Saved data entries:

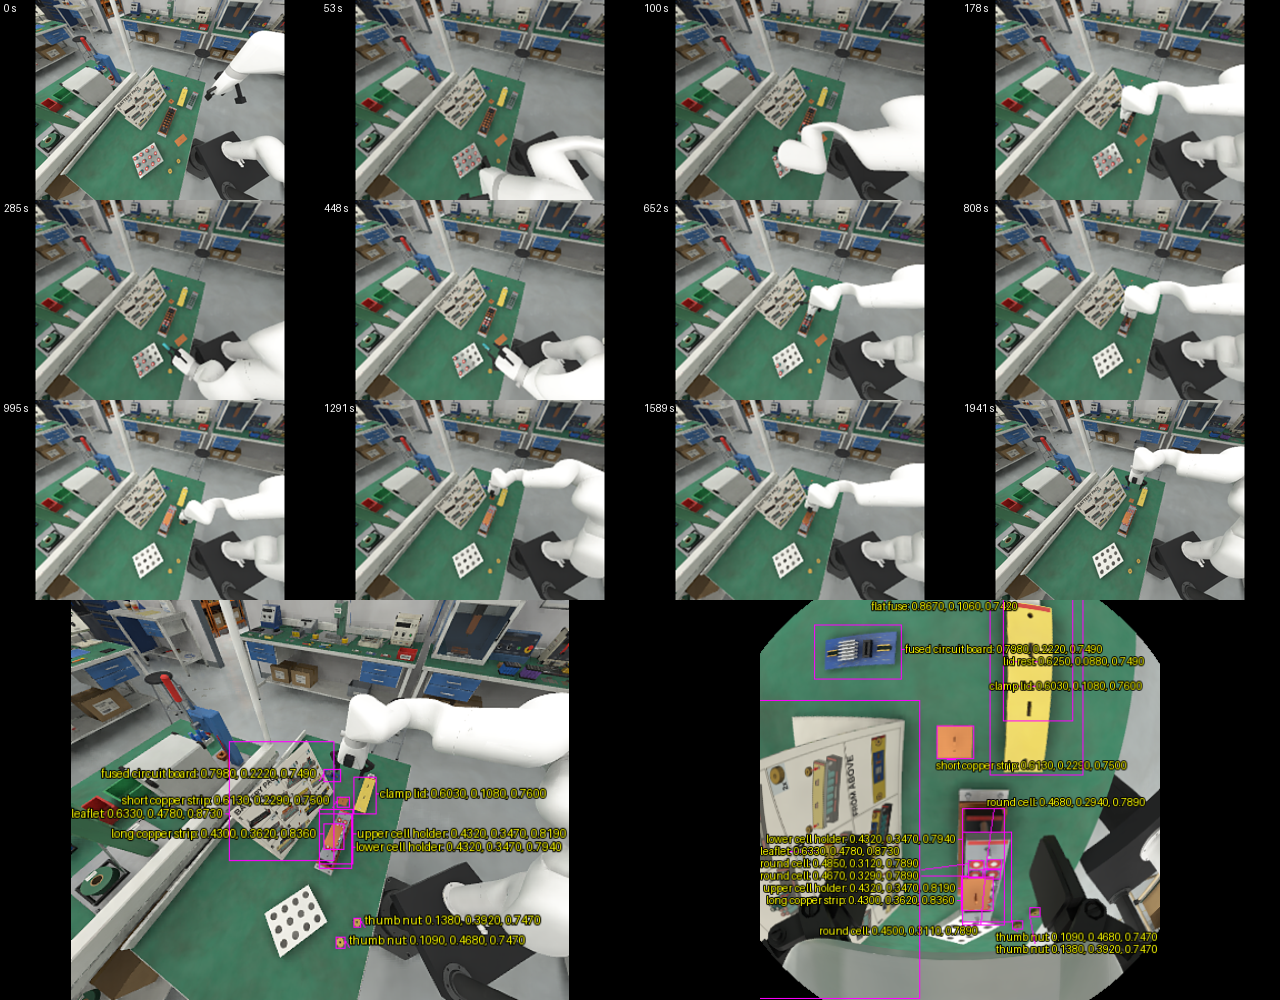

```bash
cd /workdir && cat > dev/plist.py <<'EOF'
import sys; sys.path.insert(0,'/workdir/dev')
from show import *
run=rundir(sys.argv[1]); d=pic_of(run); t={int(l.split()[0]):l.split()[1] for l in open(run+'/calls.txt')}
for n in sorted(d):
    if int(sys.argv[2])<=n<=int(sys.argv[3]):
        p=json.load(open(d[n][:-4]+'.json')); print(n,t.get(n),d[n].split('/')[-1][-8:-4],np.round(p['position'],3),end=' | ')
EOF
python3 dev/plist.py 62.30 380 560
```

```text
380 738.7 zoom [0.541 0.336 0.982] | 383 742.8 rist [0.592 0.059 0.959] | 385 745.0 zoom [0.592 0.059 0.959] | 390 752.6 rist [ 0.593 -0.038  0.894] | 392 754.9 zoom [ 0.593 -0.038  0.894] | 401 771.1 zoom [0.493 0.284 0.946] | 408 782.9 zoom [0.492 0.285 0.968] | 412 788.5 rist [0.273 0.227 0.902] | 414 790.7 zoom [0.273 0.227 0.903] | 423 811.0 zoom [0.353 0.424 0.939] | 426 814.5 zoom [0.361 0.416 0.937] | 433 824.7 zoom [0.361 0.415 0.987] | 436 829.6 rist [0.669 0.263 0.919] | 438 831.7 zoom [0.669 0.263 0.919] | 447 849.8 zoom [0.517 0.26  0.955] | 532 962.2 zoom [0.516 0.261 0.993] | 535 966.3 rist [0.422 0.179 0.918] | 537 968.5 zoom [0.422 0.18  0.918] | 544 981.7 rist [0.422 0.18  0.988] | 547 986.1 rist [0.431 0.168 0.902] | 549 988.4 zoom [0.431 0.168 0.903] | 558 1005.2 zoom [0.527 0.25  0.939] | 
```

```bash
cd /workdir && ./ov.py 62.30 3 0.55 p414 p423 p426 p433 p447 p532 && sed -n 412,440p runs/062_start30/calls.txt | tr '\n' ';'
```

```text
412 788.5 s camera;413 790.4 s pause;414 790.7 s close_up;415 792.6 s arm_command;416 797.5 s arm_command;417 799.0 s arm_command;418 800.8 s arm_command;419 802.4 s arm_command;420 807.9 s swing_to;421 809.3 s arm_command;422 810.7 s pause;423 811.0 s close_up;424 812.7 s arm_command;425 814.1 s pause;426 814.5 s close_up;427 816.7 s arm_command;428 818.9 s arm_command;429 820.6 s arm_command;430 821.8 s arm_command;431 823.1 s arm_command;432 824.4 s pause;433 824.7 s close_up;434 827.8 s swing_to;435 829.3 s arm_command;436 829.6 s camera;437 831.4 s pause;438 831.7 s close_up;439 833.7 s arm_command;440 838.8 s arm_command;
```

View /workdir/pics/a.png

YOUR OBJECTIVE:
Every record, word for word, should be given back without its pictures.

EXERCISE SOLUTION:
```bash
cd /workdir && cat > dev/plist.py <<'EOF'
import sys; sys.path.insert(0,'/workdir/dev')
from show import *
run=rundir(sys.argv[1]); d=pic_of(run); t={int(l.split()[0]):l.split()[1] for l in open(run+'/calls.txt')}
for n in sorted(d):
    if int(sys.argv[2])<=n<=int(sys.argv[3]):
        p=json.load(open(d[n][:-4]+'.json')); print(n,t.get(n),d[n].split('/')[-1][-8:-4],np.round(p['position'],3),end=' | ')
EOF
python3 dev/plist.py 62.30 380 560
```

```text
380 738.7 zoom [0.541 0.336 0.982] | 383 742.8 rist [0.592 0.059 0.959] | 385 745.0 zoom [0.592 0.059 0.959] | 390 752.6 rist [ 0.593 -0.038  0.894] | 392 754.9 zoom [ 0.593 -0.038  0.894] | 401 771.1 zoom [0.493 0.284 0.946] | 408 782.9 zoom [0.492 0.285 0.968] | 412 788.5 rist [0.273 0.227 0.902] | 414 790.7 zoom [0.273 0.227 0.903] | 423 811.0 zoom [0.353 0.424 0.939] | 426 814.5 zoom [0.361 0.416 0.937] | 433 824.7 zoom [0.361 0.415 0.987] | 436 829.6 rist [0.669 0.263 0.919] | 438 831.7 zoom [0.669 0.263 0.919] | 447 849.8 zoom [0.517 0.26  0.955] | 532 962.2 zoom [0.516 0.261 0.993] | 535 966.3 rist [0.422 0.179 0.918] | 537 968.5 zoom [0.422 0.18  0.918] | 544 981.7 rist [0.422 0.18  0.988] | 547 986.1 rist [0.431 0.168 0.902] | 549 988.4 zoom [0.431 0.168 0.903] | 558 1005.2 zoom [0.527 0.25  0.939] | 
```

```bash
cd /workdir && ./ov.py 62.30 3 0.55 p414 p423 p426 p433 p447 p532 && sed -n 412,440p runs/062_start30/calls.txt | tr '\n' ';'
```

```text
412 788.5 s camera;413 790.4 s pause;414 790.7 s close_up;415 792.6 s arm_command;416 797.5 s arm_command;417 799.0 s arm_command;418 800.8 s arm_command;419 802.4 s arm_command;420 807.9 s swing_to;421 809.3 s arm_command;422 810.7 s pause;423 811.0 s close_up;424 812.7 s arm_command;425 814.1 s pause;426 814.5 s close_up;427 816.7 s arm_command;428 818.9 s arm_command;429 820.6 s arm_command;430 821.8 s arm_command;431 823.1 s arm_command;432 824.4 s pause;433 824.7 s close_up;434 827.8 s swing_to;435 829.3 s arm_command;436 829.6 s camera;437 831.4 s pause;438 831.7 s close_up;439 833.7 s arm_command;440 838.8 s arm_command;
```

View /workdir/pics/a.png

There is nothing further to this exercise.